El pasado 10 de agosto, la tierra se movió en el departamento de Caldas, dejando a cientos de familias afectadas y, en muchos casos, lo perdieron todo. En distintos lugares, otros seres sintientes también vivieron el impacto de esta emergencia. En hogares, refugios y albergues, los animales experimentaron momentos de temor, estrés y desorientación ante el movimiento de la tierra y las situaciones derivadas de la emergencia
Textos y Fotos: Departamento de Policía Caldas

En la vereda Los Mangos, del municipio de Chinchiná, la Fundación Corazón Animal fue uno de esos lugares donde las consecuencias de la emergencia también se hicieron visibles. Allí, donde decenas de animales encontraron un refugio ahora requiere atención y adecuaciones para continuar ofreciéndoles protección.
Hasta este lugar llegaron cerca de 20 uniformados de la Seccional de Carabineros y Protección Ambiental de Caldas, entre veterinarios, enfermeros equinos, enfermeros caninos y carabineros, con el propósito de acompañar a quienes trabajan en la fundación y contribuir a la recuperación y adecuación de los espacios destinados al bienestar de los animales que permanecen bajo su cuidado.
La jornada estuvo marcada por la solidaridad y el compromiso. En medio de las labores de atención posteriores al sismo, los uniformados realizaron acciones de adecuación y asistencia en caniles y pesebreras, buscando generar espacios más seguros y apropiados. La ayuda también llegó en forma de alimento y atención veterinaria. Se realizó el suministro de concentrado para perros y gatos, además de jornadas de desparasitación y vitaminización. De igual manera, los semovientes equinos recibieron labores de herraje, contribuyendo a su cuidado y bienestar.

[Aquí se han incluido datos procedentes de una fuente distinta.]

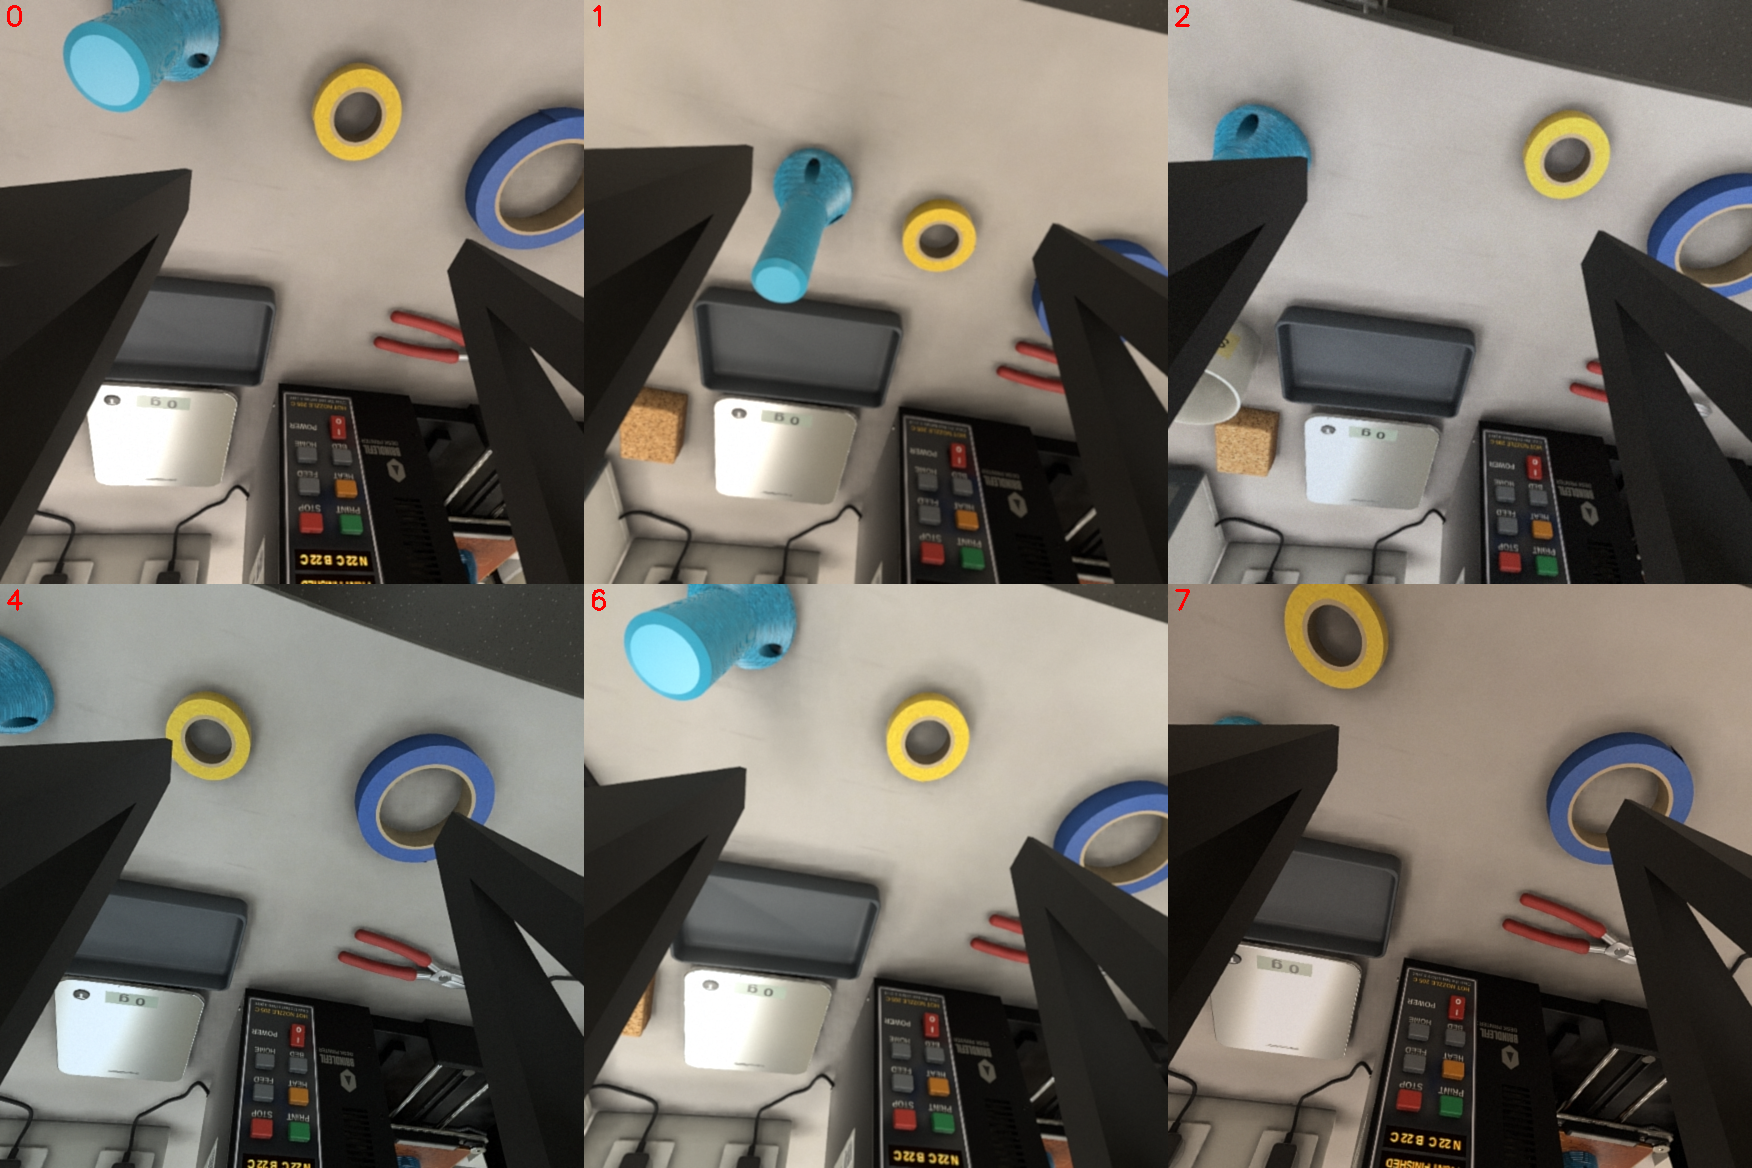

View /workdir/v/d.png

Actualmente, la Fundación Corazón Animal brinda protección a 35 caninos, 8 felinos, 2 equinos, 1 chivo, 3 patos, 2 pavos reales y conejos entre otros, seres que, aunque no pueden expresar con palabras lo que sienten frente a una emergencia, también requieren protección y acompañamiento. Cada uno con una historia diferente, pero unidos por la necesidad de contar con un espacio donde puedan estar protegidos.
Ellos también sienten cuando la tierra se mueve, aunque no pueden contarnos lo que vivieron durante el sismo, los animales también pueden experimentar miedo, estrés y desorientación ante movimientos inesperados, ruidos fuertes o cambios en su entorno.


Por eso, después de esta emergencia, su bienestar también requiere atención. Revisar sus espacios, verificar que tengan alimento y agua, mantenerlos en lugares seguros y observar su comportamiento son acciones sencillas que pueden marcar una diferencia.
En este sentido, la señora Andrea Vélez Mora, presidenta de la Fundación Corazón Animal de Chinchiná, destacó con emoción el acompañamiento recibido por parte de los Carabineros de Caldas:
“Estamos contentos, dichosos, porque tenemos la presencia de los Carabineros de Caldas, quienes vinieron a apoyar a esta fundación sin ánimo de lucro, que lleva 19 años dedicada al cuidado de los animales. Aquí no solamente atendemos perros y gatos; también tenemos corderos, chivos, patos, conejos, gallinas, yeguas, entre otros.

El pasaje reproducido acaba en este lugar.